From childhood,He could not be so-called ‘normal’.
He sometimes doesn’t understand ‘common sense’
and couldn’t behave as ‘normal’.
As a result, he seemed to be left behind by the ‘common world’.
But he was fascinated by charms of mundane things.
Bananas, flowers and vegetables were glittering in sunlight.
And he recorded it in photographs, using Quicksnap at that time.
He had resistance towards the atmosphere of immediately deeming something as “worthless, useless” simply because it differed from the so-called conventional notion of “value.”
And he also experienced distress when he couldn’t understand or accomplish things that are commonly expected or considered “normal” by others, with the assumption of “You should know/able to do this, right?”
He believed that even in the face of being dismissed by such conventional wisdom, there must be worth and precious charm in things that are considered “unique.”
His assertion is “Everything is precious and beautiful.”
He was influenced by photographers such as Edward Weston, Robert Mapplethorpe, and George Dureau.
They abolished the conventional way of viewing things and found charms in “unique (and often perceived as negative)” subjects through their own perspectives.

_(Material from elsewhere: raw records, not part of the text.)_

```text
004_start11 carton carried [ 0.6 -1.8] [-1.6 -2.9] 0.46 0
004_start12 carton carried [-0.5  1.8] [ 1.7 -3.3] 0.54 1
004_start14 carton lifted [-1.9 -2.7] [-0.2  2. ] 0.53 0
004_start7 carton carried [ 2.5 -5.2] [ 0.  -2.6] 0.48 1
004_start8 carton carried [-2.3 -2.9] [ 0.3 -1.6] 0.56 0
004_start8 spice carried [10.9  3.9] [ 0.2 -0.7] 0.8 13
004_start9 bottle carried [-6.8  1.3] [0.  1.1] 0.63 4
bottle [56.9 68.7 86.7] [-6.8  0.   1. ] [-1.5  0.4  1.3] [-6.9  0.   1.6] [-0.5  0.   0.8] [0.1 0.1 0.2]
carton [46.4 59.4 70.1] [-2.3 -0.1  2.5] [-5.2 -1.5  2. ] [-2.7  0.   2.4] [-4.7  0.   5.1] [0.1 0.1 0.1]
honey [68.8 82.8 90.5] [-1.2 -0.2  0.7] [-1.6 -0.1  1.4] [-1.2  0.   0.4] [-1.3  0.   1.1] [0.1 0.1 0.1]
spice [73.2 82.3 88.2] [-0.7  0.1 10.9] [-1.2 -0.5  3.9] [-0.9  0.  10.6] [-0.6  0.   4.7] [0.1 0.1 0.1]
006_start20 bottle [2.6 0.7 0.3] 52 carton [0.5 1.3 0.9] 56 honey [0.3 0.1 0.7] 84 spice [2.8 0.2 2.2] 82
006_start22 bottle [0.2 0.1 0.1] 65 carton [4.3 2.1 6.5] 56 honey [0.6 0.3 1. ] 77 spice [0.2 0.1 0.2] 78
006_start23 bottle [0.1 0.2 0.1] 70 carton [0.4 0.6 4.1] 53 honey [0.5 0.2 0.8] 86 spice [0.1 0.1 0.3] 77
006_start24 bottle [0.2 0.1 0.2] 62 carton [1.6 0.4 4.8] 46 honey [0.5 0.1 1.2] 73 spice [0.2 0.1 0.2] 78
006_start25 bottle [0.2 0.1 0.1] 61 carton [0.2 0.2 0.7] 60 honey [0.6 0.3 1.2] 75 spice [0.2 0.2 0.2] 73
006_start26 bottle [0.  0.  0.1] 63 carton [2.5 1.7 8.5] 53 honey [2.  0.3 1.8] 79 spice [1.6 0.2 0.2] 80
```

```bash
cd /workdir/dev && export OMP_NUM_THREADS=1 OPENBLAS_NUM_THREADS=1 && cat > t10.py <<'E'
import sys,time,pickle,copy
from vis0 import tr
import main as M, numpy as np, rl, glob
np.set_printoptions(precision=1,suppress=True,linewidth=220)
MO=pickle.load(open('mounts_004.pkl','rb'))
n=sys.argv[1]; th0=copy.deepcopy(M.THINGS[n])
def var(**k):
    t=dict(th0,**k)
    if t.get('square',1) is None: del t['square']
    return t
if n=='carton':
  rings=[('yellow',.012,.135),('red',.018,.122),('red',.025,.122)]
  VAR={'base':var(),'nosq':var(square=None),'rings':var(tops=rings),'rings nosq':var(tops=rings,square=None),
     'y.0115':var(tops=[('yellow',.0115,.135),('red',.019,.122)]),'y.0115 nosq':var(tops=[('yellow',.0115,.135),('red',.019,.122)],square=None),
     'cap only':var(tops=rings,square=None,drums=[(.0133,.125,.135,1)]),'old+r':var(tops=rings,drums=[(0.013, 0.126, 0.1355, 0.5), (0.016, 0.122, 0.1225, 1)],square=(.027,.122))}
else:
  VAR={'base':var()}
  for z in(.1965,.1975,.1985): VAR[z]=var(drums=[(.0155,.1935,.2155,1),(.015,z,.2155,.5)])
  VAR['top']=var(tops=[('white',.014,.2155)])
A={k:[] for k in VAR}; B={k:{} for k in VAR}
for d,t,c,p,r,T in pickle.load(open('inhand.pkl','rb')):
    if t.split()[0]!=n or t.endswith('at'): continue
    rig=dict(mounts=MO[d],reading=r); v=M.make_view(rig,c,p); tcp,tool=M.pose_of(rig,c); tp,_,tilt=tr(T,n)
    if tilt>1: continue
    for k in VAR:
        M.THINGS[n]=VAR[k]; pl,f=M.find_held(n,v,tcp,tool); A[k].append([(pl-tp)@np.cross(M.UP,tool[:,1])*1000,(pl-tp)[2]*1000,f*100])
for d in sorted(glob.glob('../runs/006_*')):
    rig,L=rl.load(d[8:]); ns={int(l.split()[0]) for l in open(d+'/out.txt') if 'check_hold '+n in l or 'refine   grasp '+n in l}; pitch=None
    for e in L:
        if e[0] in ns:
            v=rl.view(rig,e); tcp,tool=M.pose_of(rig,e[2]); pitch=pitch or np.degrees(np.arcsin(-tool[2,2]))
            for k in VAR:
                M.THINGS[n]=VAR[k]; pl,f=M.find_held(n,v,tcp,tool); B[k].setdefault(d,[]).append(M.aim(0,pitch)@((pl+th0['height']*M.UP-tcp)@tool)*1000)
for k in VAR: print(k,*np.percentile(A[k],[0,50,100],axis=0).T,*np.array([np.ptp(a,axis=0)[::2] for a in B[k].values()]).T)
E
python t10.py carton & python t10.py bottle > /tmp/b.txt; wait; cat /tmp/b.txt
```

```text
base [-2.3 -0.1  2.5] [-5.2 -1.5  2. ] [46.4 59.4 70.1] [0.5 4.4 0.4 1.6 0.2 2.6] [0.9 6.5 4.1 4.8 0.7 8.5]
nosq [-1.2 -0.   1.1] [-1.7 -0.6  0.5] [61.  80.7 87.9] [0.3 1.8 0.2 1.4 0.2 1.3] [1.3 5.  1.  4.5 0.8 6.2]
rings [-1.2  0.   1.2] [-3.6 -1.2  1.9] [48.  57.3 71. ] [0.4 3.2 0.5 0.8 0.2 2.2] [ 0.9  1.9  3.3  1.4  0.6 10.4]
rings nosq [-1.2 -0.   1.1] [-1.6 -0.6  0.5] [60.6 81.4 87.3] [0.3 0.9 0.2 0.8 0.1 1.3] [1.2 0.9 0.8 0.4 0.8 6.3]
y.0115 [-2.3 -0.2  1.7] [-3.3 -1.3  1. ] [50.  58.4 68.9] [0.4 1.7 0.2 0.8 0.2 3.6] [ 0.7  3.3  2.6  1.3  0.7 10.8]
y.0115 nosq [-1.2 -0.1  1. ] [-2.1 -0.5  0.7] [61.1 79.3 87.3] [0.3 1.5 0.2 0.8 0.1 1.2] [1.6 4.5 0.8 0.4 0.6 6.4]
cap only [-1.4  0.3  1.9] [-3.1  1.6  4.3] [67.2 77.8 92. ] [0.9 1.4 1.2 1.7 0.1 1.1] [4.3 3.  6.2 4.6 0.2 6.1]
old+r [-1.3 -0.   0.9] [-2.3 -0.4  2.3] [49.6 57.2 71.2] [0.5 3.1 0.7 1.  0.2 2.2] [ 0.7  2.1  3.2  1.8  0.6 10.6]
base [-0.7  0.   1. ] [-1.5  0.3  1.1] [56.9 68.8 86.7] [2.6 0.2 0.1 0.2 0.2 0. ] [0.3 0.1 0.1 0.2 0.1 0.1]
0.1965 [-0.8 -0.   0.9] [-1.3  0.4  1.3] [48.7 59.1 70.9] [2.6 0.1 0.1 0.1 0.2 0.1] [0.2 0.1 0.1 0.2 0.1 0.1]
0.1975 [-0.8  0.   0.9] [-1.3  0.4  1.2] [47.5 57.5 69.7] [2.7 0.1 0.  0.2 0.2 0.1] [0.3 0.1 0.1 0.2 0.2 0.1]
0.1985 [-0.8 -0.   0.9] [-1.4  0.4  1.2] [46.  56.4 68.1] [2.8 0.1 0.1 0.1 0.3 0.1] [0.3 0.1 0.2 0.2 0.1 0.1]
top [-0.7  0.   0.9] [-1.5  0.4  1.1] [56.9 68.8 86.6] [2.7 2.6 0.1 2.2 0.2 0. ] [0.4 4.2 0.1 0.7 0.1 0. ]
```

They expressed that charm in a way that everyone could see and understand.
Tsutenkaku Boys found the path he should follow.
Even in things that are labeled with negative terms such as “weaknesses” or “flaws,” if you change your perspective , they can exhibit charms that you have never noticed before. Even shortcomings can become strengths. He wants to convey that message.
The reason for using bananas is because
1. they are readily available and are objects
2. often go unnoticed by most people.
It was good subject to bring out unnoticed charm previously.